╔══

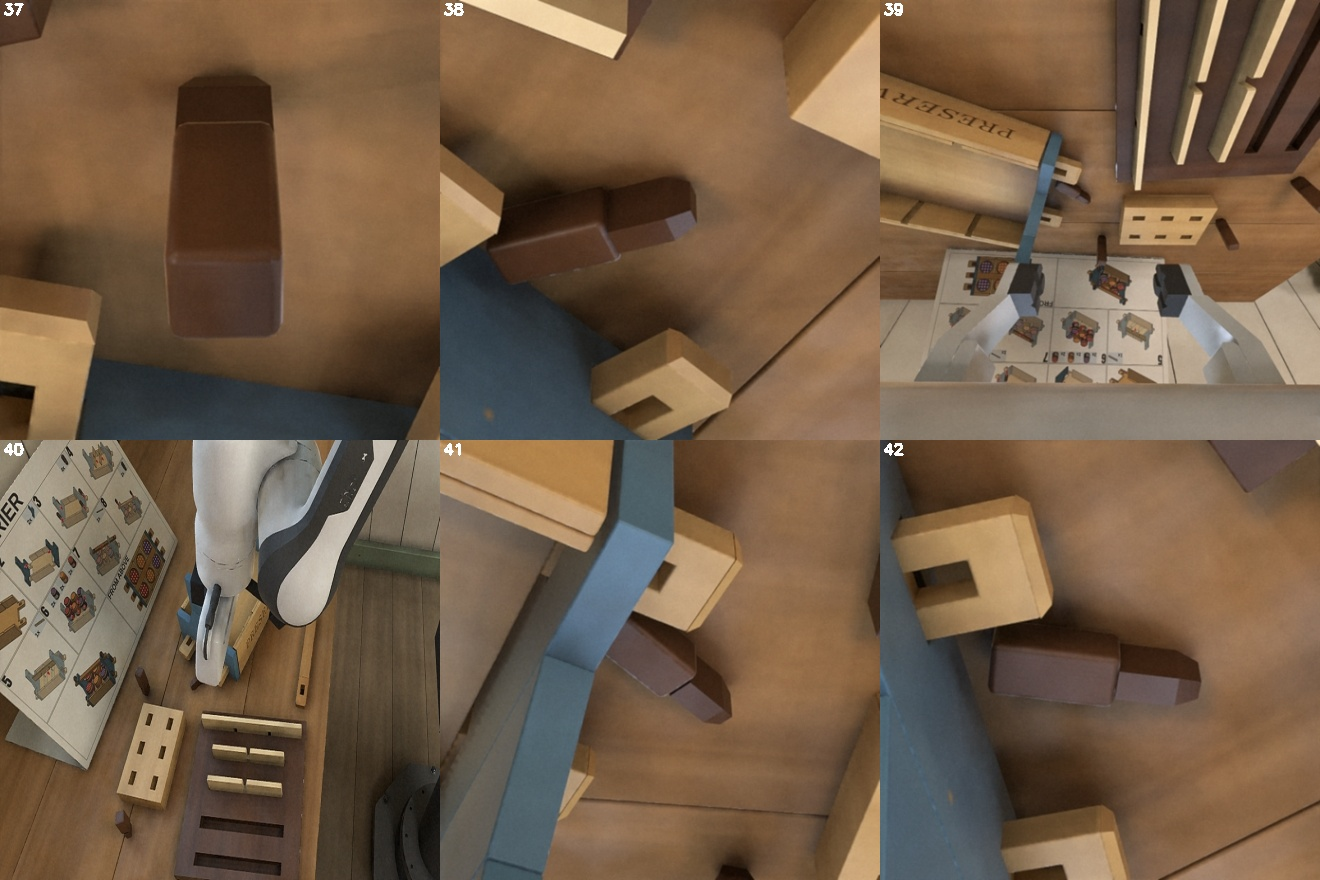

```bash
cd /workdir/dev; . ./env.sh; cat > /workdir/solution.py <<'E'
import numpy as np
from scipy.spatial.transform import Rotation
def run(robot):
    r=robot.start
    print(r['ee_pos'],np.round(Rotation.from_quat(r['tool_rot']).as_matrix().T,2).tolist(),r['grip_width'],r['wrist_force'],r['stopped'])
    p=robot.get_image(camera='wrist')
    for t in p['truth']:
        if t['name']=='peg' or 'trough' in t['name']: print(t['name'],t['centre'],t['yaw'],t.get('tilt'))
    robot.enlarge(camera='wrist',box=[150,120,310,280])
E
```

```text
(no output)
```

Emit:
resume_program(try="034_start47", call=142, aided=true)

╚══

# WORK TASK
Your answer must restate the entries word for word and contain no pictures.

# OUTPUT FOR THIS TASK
```bash
cd /workdir/dev; . ./env.sh; cat > /workdir/solution.py <<'E'
import numpy as np
from scipy.spatial.transform import Rotation
def run(robot):
    r=robot.start
    print(r['ee_pos'],np.round(Rotation.from_quat(r['tool_rot']).as_matrix().T,2).tolist(),r['grip_width'],r['wrist_force'],r['stopped'])
    p=robot.get_image(camera='wrist')
    for t in p['truth']:
        if t['name']=='peg' or 'trough' in t['name']: print(t['name'],t['centre'],t['yaw'],t.get('tilt'))
    robot.enlarge(camera='wrist',box=[150,120,310,280])
E
```

```text
(no output)
```

Emit:
resume_program(try="034_start47", call=142, aided=true)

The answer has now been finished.